- Interactive map of Sabra
- Coordinates: 31°30′16″N 34°27′19.1″E﻿ / ﻿31.50444°N 34.455306°E
- Country: Palestine
- Governorate: Gaza Governorate
- City: Gaza
- Time zone: UTC+2 (EET)
- • Summer (DST): +3

= Sabra, Gaza City =

Neighborhood in Palestine

Sabra (الصبرة) is a neighborhood district in western Gaza City. It was established during the Mandatory Palestine period in Palestine. It contains the city's municipal mark, built in the 1930s south of Omar Mukhtar Street. An UNRWA health center is located in the neighborhood.
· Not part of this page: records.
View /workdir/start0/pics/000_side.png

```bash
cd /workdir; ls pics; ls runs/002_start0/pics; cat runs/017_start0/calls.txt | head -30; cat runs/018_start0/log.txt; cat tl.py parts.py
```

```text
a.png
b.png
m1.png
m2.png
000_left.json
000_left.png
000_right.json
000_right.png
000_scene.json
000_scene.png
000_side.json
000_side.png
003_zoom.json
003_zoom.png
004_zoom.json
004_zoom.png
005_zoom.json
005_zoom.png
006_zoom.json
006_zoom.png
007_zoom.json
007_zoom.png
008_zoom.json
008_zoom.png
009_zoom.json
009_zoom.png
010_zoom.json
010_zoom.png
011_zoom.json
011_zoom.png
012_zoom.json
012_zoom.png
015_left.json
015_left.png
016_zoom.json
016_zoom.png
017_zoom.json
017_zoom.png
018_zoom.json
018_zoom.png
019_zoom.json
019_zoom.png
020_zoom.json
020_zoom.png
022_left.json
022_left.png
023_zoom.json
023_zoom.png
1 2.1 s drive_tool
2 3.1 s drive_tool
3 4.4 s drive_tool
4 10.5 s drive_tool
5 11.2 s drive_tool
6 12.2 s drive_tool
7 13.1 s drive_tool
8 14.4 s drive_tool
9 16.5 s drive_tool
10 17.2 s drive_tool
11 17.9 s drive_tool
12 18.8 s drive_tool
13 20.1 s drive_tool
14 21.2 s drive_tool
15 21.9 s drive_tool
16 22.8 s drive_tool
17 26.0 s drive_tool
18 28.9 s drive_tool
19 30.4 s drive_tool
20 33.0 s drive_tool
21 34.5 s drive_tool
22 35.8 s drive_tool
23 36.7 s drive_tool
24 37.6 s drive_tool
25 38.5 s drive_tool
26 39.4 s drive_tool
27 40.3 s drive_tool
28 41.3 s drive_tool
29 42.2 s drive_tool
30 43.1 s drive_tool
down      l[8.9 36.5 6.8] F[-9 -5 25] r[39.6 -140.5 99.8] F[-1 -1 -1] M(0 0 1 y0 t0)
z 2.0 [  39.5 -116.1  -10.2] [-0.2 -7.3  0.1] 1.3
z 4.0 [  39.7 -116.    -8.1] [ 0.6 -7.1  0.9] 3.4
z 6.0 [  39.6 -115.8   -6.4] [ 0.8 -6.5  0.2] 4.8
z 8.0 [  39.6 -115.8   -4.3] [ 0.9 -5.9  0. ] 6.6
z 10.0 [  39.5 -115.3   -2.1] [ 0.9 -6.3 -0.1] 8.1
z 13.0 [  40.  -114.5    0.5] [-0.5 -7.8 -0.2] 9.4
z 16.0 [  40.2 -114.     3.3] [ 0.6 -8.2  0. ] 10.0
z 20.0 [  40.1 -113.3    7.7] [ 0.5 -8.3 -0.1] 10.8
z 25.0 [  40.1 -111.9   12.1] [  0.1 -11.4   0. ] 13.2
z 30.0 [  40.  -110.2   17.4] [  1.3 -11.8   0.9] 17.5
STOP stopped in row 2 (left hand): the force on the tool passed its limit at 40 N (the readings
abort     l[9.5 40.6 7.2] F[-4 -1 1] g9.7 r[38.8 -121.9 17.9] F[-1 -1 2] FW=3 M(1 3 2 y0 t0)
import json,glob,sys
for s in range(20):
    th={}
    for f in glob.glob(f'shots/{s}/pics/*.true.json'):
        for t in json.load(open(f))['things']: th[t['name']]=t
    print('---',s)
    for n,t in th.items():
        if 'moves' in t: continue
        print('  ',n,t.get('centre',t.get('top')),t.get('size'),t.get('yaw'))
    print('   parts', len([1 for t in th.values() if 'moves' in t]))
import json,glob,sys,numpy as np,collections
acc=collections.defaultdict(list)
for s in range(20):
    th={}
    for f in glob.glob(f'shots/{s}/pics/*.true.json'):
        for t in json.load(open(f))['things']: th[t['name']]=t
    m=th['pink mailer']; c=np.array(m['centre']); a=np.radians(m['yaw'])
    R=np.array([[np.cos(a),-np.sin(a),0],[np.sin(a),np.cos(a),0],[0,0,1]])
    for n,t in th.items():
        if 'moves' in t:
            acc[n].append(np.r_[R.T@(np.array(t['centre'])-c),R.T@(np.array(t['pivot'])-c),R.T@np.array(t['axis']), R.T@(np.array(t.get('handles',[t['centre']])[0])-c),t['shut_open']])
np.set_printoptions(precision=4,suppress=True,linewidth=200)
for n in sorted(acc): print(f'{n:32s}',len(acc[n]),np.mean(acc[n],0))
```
In March 2004, Sheikh Ahmed Yassin was assassinated when IDF helicopters launched multiple missiles towards him as he was coming back from morning prayers at the mosque near his residence in the Sabra neighborhood. The assassination also killed nine Palestinian bystanders and caused injuries to 15 individuals, among them being two sons of Sheikh Yassin.

During the Gaza war (2023–present), Israeli forces carried out operations in the Sabra neighborhood. According to Reuters, at least 10-12 Palestinians were reported killed in the area, with the IDF stating the strikes targeted militant infrastructure.